Y de pronto volvieron a aparecer, esta vez más cerca. Oyó detonaciones y vio fogonazos entre el humo. Willie disparó dos veces al hombre de la izquierda, apuntando al torso. El hombre cayó al suelo y no volvió a moverse. Una descarga llegó desde el cuatro por cuatro de los Fulci, y el segundo hombre se reunió con el primero. Willie vio a Jackie Garner y a Tony Fulci dirigirse hacia los caídos, y a Tony cubrir a Jackie mientras éste apartaba las armas y comprobaba los signos vitales. El Detective examinaba ahora al conductor del coche. Paulie Fulci se acercó a él, y Willie oyó al Detective decirle a Paulie que el conductor estaba muerto y que el otro hombre no tardaría en estarlo. Los cuatro se encaminaron hacia el granero en ruinas, pero Willie no los siguió. Se aproximó hacia donde yacía con los brazos y las piernas extendidos el hombre al que había matado. Uno de los disparos no había dado siquiera en el blanco, y el otro lo había alcanzado en el pecho. De unos cuarenta años, tirando a calvo, más bien obeso, vestía unos vaqueros baratos y calzaba unas botas de faena gastadas.

Willie apoyó las manos en las rodillas, se agachó y procuró contener el vómito. Vio un estallido de estrellas ante los ojos. Sintió rabia, y dolor, y vergüenza. Se movió en dirección contraria al humo que arrastraba el viento y se sentó al pie de un árbol. La lluvia amainaba, y en todo caso el árbol tampoco le habría ofrecido mucha protección, pero Willie no confiaba en que lo sostuvieran las piernas. Se recostó contra la corteza, tiró la Browning a un lado y cerró los ojos.

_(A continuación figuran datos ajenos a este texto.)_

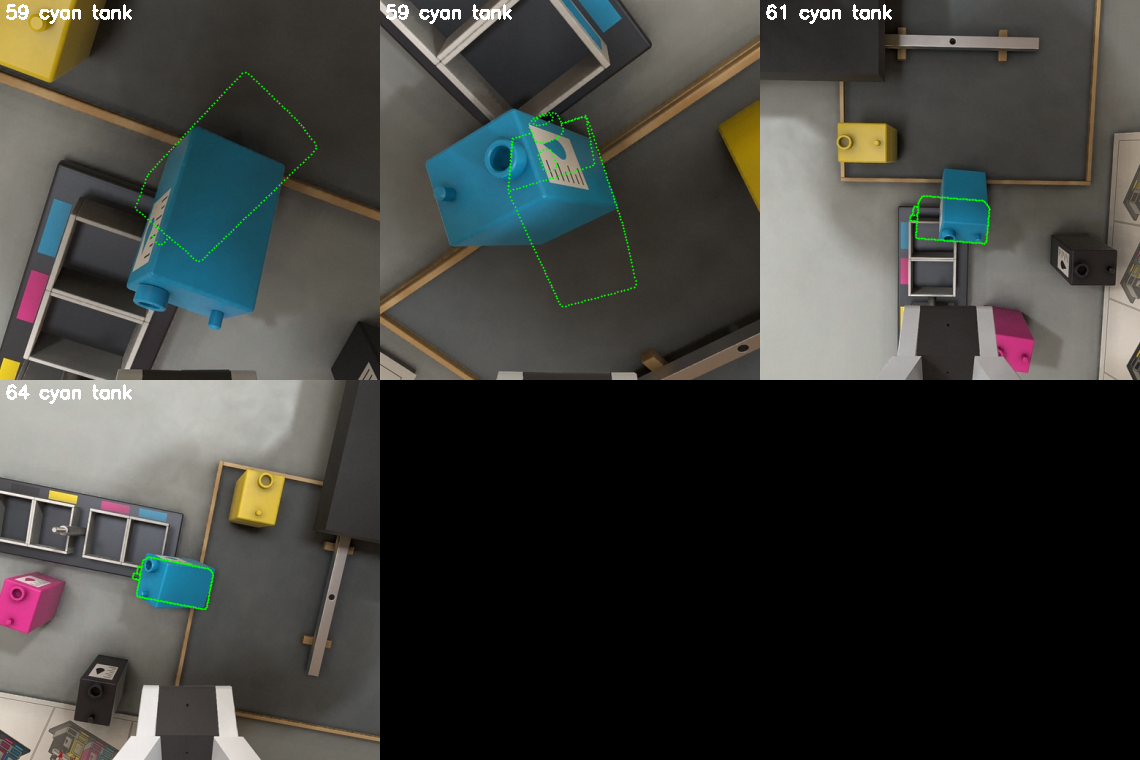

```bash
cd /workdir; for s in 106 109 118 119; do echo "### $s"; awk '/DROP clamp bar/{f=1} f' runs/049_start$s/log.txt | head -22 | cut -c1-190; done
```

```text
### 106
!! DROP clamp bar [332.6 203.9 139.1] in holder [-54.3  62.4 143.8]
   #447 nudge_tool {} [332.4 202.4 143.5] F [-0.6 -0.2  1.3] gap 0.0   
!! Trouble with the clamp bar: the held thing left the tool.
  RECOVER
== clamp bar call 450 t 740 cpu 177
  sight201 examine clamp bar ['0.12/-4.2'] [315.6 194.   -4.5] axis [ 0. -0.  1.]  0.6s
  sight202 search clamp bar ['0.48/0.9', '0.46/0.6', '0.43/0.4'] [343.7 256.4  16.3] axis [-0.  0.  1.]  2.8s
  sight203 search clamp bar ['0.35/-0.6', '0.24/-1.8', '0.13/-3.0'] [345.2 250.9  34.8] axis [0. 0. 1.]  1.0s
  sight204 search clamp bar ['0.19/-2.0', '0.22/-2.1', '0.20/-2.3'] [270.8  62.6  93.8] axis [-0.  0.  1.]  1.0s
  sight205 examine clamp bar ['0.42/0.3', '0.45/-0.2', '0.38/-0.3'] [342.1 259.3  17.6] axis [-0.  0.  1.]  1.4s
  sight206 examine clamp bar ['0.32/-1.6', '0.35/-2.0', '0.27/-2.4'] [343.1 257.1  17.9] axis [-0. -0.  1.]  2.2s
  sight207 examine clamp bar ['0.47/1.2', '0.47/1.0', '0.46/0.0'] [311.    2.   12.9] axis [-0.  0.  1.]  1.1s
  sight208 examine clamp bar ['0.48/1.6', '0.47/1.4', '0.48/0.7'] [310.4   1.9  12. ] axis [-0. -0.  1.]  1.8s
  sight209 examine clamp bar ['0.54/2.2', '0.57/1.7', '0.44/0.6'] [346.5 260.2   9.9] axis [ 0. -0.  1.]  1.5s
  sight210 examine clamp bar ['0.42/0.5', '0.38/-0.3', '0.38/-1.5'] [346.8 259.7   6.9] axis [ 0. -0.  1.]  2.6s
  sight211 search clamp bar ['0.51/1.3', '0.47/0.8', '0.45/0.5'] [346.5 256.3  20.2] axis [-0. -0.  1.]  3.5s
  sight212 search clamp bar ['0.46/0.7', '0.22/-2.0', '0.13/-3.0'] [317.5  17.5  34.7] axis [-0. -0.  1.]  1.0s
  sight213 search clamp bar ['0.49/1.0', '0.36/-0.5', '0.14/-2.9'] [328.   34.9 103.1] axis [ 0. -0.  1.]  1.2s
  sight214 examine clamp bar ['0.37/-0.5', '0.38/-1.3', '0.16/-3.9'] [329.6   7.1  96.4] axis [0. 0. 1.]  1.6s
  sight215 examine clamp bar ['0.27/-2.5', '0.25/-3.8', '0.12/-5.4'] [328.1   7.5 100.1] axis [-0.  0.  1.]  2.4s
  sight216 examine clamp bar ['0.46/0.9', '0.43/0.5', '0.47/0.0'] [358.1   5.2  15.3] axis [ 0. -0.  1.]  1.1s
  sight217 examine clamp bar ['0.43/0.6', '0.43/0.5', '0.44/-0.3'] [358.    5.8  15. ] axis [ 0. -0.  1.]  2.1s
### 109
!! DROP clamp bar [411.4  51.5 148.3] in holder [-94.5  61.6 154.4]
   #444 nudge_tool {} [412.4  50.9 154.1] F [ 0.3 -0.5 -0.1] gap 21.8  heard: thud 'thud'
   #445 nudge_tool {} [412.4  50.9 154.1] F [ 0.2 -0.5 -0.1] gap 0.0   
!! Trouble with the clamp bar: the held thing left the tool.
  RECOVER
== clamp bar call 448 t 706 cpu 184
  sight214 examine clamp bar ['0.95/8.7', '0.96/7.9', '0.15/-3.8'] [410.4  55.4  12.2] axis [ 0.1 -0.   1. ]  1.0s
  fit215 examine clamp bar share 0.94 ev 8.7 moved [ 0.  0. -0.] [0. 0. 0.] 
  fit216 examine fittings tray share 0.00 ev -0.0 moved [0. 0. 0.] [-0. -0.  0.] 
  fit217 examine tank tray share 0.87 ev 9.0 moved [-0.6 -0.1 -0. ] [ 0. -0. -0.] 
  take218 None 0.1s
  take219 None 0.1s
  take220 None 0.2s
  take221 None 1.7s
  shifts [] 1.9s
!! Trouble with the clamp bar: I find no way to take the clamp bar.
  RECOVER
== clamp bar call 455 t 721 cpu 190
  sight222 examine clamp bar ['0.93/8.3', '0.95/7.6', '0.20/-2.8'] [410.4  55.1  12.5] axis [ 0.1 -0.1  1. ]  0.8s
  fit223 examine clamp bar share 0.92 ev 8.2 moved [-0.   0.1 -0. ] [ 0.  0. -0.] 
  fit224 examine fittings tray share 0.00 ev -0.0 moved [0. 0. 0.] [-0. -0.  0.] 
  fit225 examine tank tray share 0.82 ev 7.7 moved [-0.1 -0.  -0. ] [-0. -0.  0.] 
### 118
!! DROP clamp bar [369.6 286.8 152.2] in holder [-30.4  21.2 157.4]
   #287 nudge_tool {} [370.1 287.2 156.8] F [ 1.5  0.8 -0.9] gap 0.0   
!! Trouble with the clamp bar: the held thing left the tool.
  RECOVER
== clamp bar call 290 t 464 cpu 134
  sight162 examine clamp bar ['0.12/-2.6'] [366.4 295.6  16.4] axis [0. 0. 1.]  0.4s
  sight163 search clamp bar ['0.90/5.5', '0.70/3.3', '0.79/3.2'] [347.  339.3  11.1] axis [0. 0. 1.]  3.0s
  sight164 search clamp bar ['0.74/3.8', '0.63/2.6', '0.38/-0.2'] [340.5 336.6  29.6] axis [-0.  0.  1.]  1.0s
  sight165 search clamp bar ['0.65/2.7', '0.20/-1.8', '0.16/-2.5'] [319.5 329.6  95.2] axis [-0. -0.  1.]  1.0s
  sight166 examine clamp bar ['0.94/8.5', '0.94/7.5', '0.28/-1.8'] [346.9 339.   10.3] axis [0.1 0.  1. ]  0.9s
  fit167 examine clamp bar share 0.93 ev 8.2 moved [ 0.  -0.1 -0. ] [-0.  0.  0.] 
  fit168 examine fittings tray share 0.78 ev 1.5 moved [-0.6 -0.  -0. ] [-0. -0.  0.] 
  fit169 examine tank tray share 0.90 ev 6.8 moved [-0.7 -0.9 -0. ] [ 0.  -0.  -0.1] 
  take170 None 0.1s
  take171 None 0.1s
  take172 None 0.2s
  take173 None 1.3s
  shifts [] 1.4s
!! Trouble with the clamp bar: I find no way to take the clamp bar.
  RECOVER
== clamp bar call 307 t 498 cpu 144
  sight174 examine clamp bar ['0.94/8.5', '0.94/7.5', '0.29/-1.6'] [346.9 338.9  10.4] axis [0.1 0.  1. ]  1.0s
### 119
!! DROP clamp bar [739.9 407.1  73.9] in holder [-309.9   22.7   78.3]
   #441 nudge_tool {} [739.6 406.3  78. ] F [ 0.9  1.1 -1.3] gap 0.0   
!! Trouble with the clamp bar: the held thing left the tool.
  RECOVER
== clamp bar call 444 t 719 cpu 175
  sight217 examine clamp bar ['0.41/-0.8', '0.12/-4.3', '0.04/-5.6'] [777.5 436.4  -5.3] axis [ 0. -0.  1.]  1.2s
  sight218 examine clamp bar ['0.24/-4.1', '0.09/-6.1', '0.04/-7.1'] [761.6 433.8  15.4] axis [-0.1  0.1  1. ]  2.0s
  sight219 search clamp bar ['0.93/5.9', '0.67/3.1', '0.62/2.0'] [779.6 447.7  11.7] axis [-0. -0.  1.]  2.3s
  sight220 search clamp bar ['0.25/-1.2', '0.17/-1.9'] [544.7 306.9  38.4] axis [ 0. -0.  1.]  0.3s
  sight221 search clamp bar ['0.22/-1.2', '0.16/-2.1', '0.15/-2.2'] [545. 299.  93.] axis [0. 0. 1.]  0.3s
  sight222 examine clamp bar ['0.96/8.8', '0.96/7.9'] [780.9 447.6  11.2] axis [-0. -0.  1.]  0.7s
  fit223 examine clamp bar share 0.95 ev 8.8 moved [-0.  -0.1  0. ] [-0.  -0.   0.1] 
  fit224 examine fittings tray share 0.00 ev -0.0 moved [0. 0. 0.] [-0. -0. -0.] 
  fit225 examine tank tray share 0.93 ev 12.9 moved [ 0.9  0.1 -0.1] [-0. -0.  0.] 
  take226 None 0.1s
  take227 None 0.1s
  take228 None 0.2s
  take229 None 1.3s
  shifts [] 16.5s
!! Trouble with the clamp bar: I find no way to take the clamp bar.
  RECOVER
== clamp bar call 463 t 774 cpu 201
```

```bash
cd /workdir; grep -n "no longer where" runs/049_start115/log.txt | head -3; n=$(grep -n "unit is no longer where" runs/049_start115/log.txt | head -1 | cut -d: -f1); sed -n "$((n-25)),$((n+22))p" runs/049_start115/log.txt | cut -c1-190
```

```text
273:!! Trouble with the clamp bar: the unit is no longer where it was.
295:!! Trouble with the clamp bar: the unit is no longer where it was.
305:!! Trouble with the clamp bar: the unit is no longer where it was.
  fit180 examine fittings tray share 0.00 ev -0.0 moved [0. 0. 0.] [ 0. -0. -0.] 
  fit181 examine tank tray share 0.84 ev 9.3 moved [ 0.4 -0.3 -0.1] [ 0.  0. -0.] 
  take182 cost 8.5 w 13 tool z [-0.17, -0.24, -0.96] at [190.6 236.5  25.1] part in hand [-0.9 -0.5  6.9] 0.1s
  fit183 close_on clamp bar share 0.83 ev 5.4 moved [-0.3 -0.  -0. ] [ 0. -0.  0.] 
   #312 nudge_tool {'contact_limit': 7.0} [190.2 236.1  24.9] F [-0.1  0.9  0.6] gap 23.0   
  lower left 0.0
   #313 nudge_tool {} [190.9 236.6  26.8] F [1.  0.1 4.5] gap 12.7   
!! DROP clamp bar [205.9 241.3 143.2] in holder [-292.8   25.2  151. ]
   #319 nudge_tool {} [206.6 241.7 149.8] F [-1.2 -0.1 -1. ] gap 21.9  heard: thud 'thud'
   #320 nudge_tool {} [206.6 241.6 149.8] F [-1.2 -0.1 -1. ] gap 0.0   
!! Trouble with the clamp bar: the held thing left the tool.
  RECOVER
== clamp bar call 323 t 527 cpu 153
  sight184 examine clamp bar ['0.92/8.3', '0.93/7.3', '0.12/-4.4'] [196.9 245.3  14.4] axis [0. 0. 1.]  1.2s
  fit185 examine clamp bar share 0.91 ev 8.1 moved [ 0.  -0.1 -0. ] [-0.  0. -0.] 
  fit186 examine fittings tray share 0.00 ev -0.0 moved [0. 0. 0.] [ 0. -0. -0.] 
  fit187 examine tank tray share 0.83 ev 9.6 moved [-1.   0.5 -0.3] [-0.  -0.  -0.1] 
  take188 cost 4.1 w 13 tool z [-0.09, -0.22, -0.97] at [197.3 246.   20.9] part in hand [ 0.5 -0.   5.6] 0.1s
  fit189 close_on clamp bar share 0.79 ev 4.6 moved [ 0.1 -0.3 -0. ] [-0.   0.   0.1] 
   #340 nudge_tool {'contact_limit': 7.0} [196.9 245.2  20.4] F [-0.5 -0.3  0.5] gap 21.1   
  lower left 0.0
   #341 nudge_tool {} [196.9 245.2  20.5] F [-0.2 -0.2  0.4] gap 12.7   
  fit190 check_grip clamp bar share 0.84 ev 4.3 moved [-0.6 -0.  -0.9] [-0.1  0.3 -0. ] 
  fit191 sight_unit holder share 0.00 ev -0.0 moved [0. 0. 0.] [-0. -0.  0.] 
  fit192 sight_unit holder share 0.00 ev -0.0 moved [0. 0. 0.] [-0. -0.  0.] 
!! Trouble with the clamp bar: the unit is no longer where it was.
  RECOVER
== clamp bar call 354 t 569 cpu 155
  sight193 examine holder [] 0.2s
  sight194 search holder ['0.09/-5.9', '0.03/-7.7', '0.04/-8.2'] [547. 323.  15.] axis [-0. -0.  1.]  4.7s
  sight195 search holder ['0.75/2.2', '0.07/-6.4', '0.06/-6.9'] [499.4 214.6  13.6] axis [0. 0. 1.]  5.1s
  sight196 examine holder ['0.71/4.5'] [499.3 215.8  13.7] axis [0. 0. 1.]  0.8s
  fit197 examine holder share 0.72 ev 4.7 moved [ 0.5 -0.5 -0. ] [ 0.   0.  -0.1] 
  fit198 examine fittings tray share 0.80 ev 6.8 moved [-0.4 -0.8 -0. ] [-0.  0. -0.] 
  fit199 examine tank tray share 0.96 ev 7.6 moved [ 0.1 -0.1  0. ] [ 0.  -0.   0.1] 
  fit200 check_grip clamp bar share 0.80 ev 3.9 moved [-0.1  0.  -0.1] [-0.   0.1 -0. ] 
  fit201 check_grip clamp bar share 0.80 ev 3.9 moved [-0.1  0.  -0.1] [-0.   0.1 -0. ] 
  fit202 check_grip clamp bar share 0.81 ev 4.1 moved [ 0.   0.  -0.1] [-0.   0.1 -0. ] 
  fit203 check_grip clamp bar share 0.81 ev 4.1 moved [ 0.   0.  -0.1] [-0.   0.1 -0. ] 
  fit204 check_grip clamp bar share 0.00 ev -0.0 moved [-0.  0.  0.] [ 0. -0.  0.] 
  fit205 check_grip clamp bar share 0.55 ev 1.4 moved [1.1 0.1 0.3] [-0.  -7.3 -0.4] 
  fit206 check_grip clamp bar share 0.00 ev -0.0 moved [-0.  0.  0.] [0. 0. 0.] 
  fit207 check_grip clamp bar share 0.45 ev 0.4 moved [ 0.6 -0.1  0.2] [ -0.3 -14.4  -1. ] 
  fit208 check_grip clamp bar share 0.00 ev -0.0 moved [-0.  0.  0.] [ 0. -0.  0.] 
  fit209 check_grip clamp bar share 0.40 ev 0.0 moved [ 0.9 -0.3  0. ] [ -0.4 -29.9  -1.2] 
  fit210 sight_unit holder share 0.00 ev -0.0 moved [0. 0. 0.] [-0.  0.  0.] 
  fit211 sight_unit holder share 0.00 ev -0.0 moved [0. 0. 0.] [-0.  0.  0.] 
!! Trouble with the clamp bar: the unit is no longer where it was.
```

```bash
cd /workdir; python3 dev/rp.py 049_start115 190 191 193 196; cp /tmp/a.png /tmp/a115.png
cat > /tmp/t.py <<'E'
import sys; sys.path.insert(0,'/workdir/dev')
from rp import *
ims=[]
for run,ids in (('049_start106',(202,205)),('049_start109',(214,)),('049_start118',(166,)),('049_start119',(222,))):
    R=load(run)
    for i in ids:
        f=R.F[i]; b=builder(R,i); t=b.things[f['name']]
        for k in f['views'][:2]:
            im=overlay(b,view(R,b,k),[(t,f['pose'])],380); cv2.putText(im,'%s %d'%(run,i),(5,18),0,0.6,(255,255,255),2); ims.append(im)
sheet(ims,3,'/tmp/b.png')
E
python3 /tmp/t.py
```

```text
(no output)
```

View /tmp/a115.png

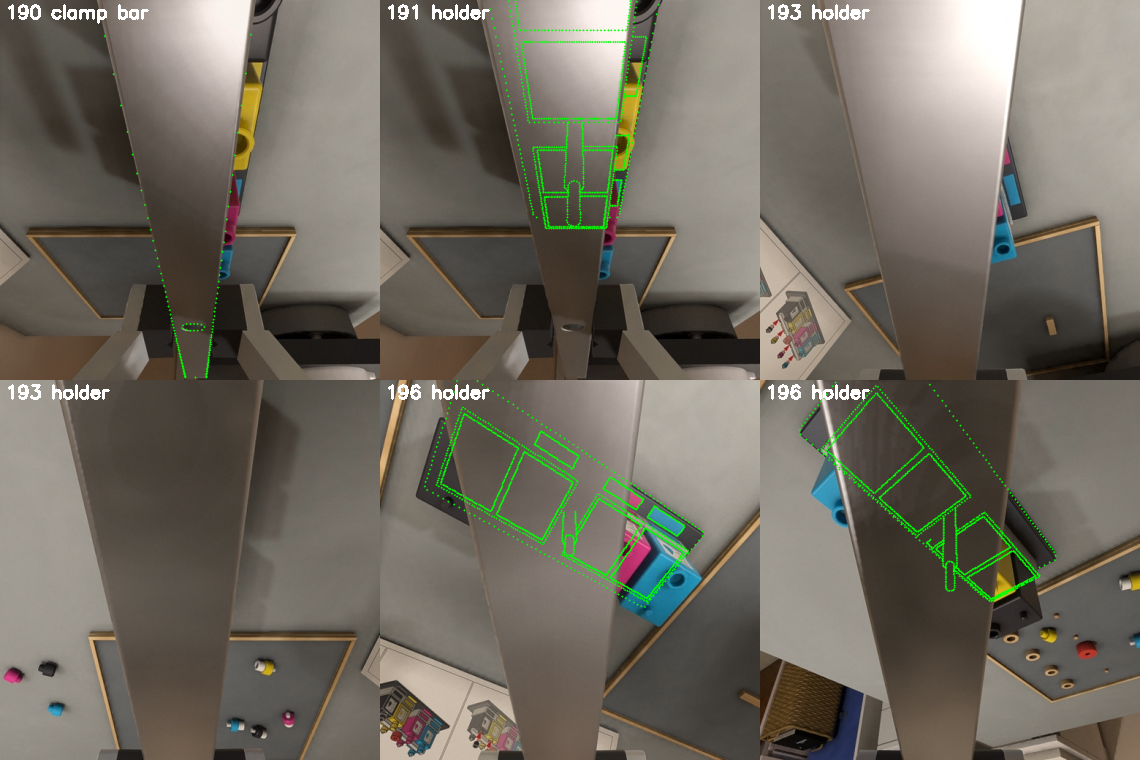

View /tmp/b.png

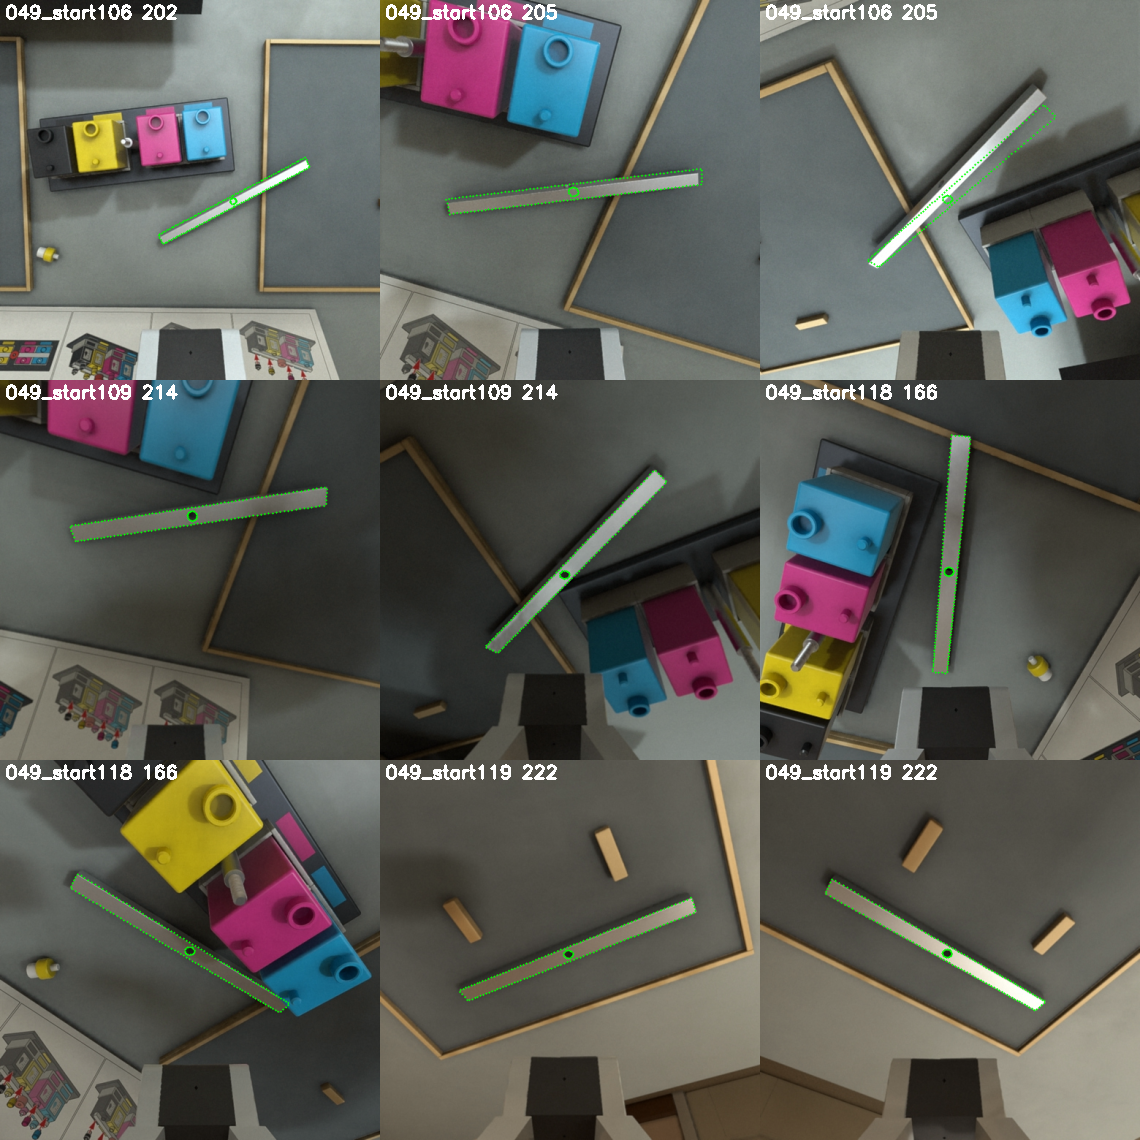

Se quedó así hasta que oyó pasos. Se acercaba el Detective. Tenía el rostro ennegrecido por el humo. Willie supuso que él ofrecía el mismo aspecto.

– Debemos seguir adelante -instó el Detective-. Ahora habrá otros buscándolos.

– ¿Vale la pena? -preguntó Willie-. ¿Todo esto vale la pena?

– No lo sé -contestó el Detective-. Yo sólo sé que son mis amigos y están en un aprieto.

Tendió una mano. Willie la aceptó.

– Necesitarás tu pistola -dijo el Detective.

Willie miró la pistola en el suelo.

– Cógela, Willie -insistió el Detective, y en ese momento Willie lo odió.

Pero obedeció. Cogió la pistola y se reunió con los demás.

Benton oyó el tiroteo a sus espaldas, pero no volvió la vista atrás. Sólo así podía continuar avanzando. Temía que si se daba la vuelta, aunque sólo fuese por un segundo, perdería por completo el sentido de la orientación, y si se detenía, ya no podría seguir. Sólo era capaz de poner un pie delante del otro, empuñando el rifle con la mano derecha, y al final alcanzaría a los dos hombres que perseguía. Las conexiones de su cerebro iban apagándose poco a poco, fundiéndose una por una como fusibles a causa de una sobrecarga. Apenas recordaba su propio nombre, y había olvidado los nombres de quienes habían muerto en aquel infierno. Lo único que sabía era que los responsables de aquello, fuera lo que fuese, iban por delante de él, y tenía que matarlos. En cuanto estuviesen muertos, podría dejar de moverse, y entonces el dolor cesaría también. Todo cesaría. No habría dolor, ni placer, ni recuerdos. Habría sólo negrura, como si se ahogara en un mar cálido por la noche.